Tuesday, September 26, 2017

Note critique à propos de "Toute la mémoire du monde" de Alain Resnais

Toute la mémoire du monde

Alain Resnais - 1956 -


Toute la mémoire du monde est une oeuvre cinématographique, à mi-chemin entre le film et le reportage, réalisée par Alain Resnais en 1956. Les images en noir et blanc, bien entendu, sont accompagnées d'une voix-off, interprétée par Jacques Dumesnil, qui n'est autre que Louis le Mexicain dans Les Tontons flingueurs, et tant d'autres personnages encore. La musique, composée par Maurice Jarre, est lancinante. Elle borde le tout, mêlant l'histoire comptée à un suspense lattant. 

Dans ce mini-film documentaire, Alain Resnais expose tout du long la grande entreprise qu'est la Bibliothèque Nationale de France (BNF). On comprend que l'on y répertorie l'ensemble des publications faites en France chaque année, plus des contenus de style : un condensé des écrits d'Emile Zola, les premiers écrits de Rimbaud : "publiés dans un obscur journal des Ardennes" ; bref, tout un florilège de connaissances. Toute la force de la BNF, le réalisateur nous le décrit bien, et avec précision, c'est le travail de classification. Tout doit être ordonné de manière à le retrouver sans difficulté. Des rubriques, des fichiers, des classifications par domaines, sciences, auteurs, tout y est pour que le lecteur ou passionné lambda, trouve l'oeuvre qu'il cherche par dessus tout.

Cette classification a été étudiée pendant des années pour qu'elle soit optimisée au mieux pour le présent, au pire pour le futur. La démarche reste scientifique et l'on comprend la volonté de s'adresser aux générations ultérieures. Les dédales de livres et les explications du narrateur nous font prendre conscience que l'évolution technologique que l'on connaît aujourd'hui, toute cette connaissance à laquelle on peut accéder grâce à internet, est le travail de plusieurs générations misent bout à bout. Aujourd'hui, en effleurant le bouton d'une souris ou les touches d'un clavier, nous avons accès à une ribambelle de savoir - et de non-savoir également, car internet c'est aussi le panthéon de la bêtise.
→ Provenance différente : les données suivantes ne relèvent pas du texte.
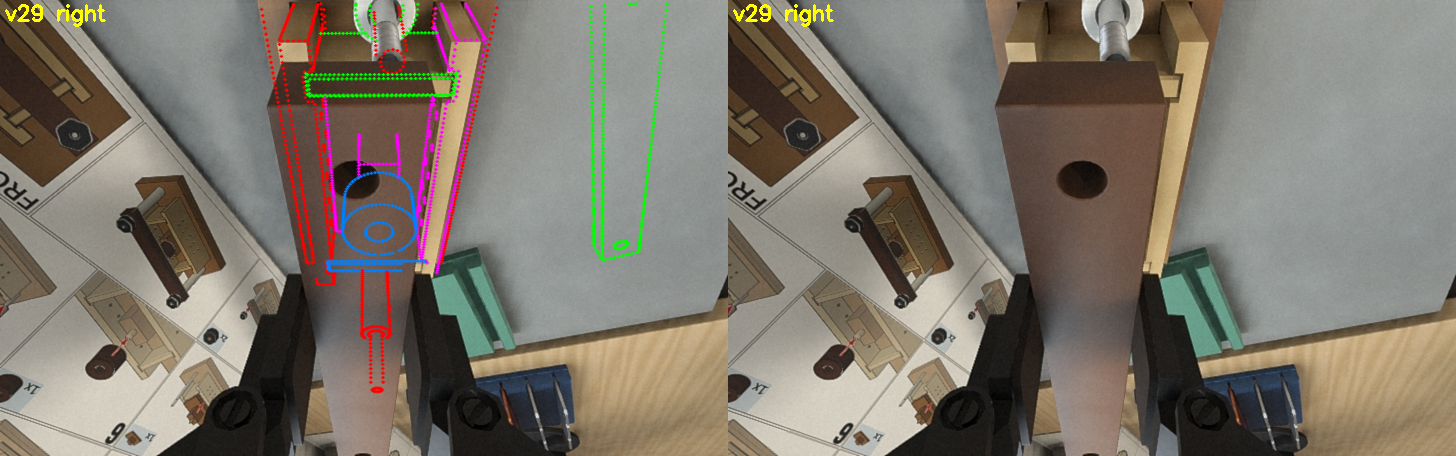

Même si nos moyens actuels nous permettent de gagner un temps considérable pour faciliter nos recherches, il en revient à nous de classer ces "morceaux de mémoire universelle" que l'on déniche à droite et à gauche et de les répertorier en pense-bête qui comblent les brèches de notre mémoire beaucoup trop courte. Cela peut faire penser au livre de Isaac Asimov, Fondation, publié en 1951, dans lequel les scientifiques de l'Empire s'attellent à l'écriture de l'Encyclopédia Galactica, un ouvrage décrivant les connaissances établies par l'Homme en prêt de 12000 ans d'existence, une oeuvre rempart contre le chaos.

Une source de savoir comme la BNF, et bien d'autres de par delà le monde, c'est une forme de lutte contre le passé tout en l'acceptant. Le savoir nous permet d’engranger les faits passés, pour mieux préparer ceux de l'avenir. Et Alain Resnais, l'évoque à la fin : 
"Ici se préfigure un temps où toutes les énigmes seront résolues. Un temps où cet univers et quelques autres, nous livreront leurs clefs, et cela simplement parce que ces lecteurs assis devant leur morceau de mémoire universelle, auront mis bout à bout les fragments d'une même secret, qui a peut être un très beau nom. Qui s'appelle : le bonheur". 
Peut-être que le seul moyen d'accéder au bonheur, est d'accéder à la connaissance ? Mais encore aujourd'hui l'accès à certains savoirs reste limité. Malgré nos efforts pour trier, classer les données, répertorier, enregistrer, certains secrets resteront bien gardés, il ne reste que notre curiosité pour s'en emparer.